Rodrigues Pedro M, Olaizola Paula, Paiva Nuno A, Olaizola Irene, Agirre-Lizaso Alona, Landa Ana, Bujanda Luis, Perugorria Maria J, Banales Jesus M
Department of Liver and Gastrointestinal Diseases, Biodonostia Health Research Institute, Donostia University Hospital, University of the Basque Country (UPV/EHU), 20014 San Sebastian, Spain; email:
National Institute for the Study of Liver and Gastrointestinal Diseases, CIBERehd, Instituto de Salud Carlos III, 28029 Madrid, Spain.

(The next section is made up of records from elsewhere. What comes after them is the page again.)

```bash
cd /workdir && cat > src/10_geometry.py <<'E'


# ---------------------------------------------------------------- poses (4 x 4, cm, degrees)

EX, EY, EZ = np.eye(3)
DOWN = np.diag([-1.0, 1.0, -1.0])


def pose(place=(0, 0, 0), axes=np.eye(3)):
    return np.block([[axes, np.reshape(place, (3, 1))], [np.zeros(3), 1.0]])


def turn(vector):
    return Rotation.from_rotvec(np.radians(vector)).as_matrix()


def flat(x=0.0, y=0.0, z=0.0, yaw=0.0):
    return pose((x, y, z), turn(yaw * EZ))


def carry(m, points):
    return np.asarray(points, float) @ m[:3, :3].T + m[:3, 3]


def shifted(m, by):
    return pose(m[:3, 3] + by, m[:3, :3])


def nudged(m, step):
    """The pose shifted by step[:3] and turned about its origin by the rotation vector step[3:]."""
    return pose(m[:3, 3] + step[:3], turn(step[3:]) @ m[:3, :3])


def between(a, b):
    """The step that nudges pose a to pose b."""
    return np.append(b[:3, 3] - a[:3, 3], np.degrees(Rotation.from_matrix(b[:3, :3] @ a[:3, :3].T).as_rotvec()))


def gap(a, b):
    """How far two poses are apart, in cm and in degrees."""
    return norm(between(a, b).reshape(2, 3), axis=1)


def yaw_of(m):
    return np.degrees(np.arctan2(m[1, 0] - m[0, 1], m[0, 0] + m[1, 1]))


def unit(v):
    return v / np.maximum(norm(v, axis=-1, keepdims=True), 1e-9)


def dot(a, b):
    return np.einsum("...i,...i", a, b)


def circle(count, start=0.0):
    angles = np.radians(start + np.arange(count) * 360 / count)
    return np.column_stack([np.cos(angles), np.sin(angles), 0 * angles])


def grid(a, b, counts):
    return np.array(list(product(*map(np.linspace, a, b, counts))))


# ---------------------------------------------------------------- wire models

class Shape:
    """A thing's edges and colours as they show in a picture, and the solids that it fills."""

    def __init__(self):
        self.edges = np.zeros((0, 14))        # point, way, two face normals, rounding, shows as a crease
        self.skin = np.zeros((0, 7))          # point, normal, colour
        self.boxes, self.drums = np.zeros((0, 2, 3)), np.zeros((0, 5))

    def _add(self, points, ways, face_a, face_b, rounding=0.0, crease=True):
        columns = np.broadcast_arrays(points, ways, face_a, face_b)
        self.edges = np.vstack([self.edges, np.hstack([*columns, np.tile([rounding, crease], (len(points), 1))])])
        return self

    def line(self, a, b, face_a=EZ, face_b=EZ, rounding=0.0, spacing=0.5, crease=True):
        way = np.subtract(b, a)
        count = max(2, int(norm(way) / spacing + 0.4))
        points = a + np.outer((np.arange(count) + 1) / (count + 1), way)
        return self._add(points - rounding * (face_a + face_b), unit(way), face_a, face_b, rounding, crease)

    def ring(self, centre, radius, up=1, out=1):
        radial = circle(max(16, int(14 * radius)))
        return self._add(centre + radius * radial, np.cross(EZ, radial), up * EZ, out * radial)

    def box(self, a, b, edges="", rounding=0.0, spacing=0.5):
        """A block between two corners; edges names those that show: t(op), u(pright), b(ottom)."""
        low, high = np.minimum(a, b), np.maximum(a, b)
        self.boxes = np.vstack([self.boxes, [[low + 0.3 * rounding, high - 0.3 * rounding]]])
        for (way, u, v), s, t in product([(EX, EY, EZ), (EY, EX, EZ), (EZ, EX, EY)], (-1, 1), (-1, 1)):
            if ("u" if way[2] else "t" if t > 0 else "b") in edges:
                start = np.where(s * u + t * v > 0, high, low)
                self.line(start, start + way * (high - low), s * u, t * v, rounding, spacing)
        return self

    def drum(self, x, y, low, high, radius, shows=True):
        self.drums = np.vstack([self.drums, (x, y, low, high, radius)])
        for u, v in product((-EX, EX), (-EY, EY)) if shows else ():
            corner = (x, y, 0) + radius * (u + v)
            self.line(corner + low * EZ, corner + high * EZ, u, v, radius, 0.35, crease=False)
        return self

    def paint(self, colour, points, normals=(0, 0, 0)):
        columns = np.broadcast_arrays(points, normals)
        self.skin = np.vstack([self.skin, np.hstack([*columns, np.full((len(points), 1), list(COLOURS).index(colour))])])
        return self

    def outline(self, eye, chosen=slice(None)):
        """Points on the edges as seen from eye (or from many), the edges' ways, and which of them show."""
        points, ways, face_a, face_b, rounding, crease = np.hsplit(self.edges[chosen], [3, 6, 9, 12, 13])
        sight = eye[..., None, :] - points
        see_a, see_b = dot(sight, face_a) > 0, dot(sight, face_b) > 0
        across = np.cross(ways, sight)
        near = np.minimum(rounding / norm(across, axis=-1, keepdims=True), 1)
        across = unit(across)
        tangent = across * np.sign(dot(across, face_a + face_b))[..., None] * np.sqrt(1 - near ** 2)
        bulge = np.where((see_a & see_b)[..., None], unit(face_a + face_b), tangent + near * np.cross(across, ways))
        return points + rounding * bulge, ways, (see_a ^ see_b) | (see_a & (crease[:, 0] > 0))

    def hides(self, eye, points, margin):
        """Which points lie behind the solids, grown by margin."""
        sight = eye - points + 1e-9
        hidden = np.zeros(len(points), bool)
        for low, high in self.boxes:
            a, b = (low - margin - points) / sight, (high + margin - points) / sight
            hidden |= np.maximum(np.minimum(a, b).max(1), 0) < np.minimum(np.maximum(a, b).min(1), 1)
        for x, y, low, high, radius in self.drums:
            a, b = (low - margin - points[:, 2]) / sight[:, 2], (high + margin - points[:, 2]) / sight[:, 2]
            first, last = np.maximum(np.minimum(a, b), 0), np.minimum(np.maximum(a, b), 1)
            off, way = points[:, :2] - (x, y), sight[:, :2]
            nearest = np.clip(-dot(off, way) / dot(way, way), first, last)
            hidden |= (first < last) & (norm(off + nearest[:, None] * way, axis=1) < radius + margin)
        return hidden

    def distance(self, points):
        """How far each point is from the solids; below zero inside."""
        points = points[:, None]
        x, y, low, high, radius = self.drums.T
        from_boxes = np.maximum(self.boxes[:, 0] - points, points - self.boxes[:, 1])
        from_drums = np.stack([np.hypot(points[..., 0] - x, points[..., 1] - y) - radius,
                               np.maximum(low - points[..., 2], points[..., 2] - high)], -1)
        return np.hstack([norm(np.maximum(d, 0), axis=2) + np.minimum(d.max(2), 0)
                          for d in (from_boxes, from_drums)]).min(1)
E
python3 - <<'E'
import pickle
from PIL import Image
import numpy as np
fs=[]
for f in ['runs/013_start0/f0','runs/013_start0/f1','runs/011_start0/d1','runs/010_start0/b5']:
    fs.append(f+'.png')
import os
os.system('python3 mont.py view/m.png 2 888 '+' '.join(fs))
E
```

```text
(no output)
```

Annu Rev Pathol. 2021 Jan 24;16:433-463. doi: 10.1146/annurev-pathol-030220-020455. Epub 2020 Dec 2.
Cholangiocarcinoma (CCA) encompasses a group of malignancies that can arise at any point in the biliary tree. Although considered a rare cancer, the incidence of CCA is increasing globally. The silent and asymptomatic nature of these tumors, particularly in their early stages, in combination with their high aggressiveness, intra- and intertumor heterogeneity, and chemoresistance, significantly compromises the efficacy of current therapeutic options, contributing to a dismal prognosis. During the last few years, increasing efforts have been made to unveil the etiologies and pathogenesis of these tumors and to develop more effective therapies. In this review, we summarize current findings in the field of CCA, mainly focusing on the mechanisms of pathogenesis, cells of origin, genomic and epigenetic abnormalities, molecular alterations, chemoresistance, and therapies.
胆管癌(CCA)是一组可发生于胆管树任何部位的恶性肿瘤。尽管被认为是一种罕见癌症,但CCA的发病率在全球范围内正在上升。这些肿瘤具有隐匿性和无症状性,尤其是在早期阶段,再加上其高侵袭性、肿瘤内和肿瘤间的异质性以及化疗耐药性,严重影响了当前治疗方案的疗效,导致预后不佳。在过去几年中,人们加大了对这些肿瘤的病因和发病机制的研究力度,并致力于开发更有效的治疗方法。在本综述中,我们总结了CCA领域的当前研究结果,主要关注发病机制、起源细胞、基因组和表观遗传异常、分子改变、化疗耐药性以及治疗方法。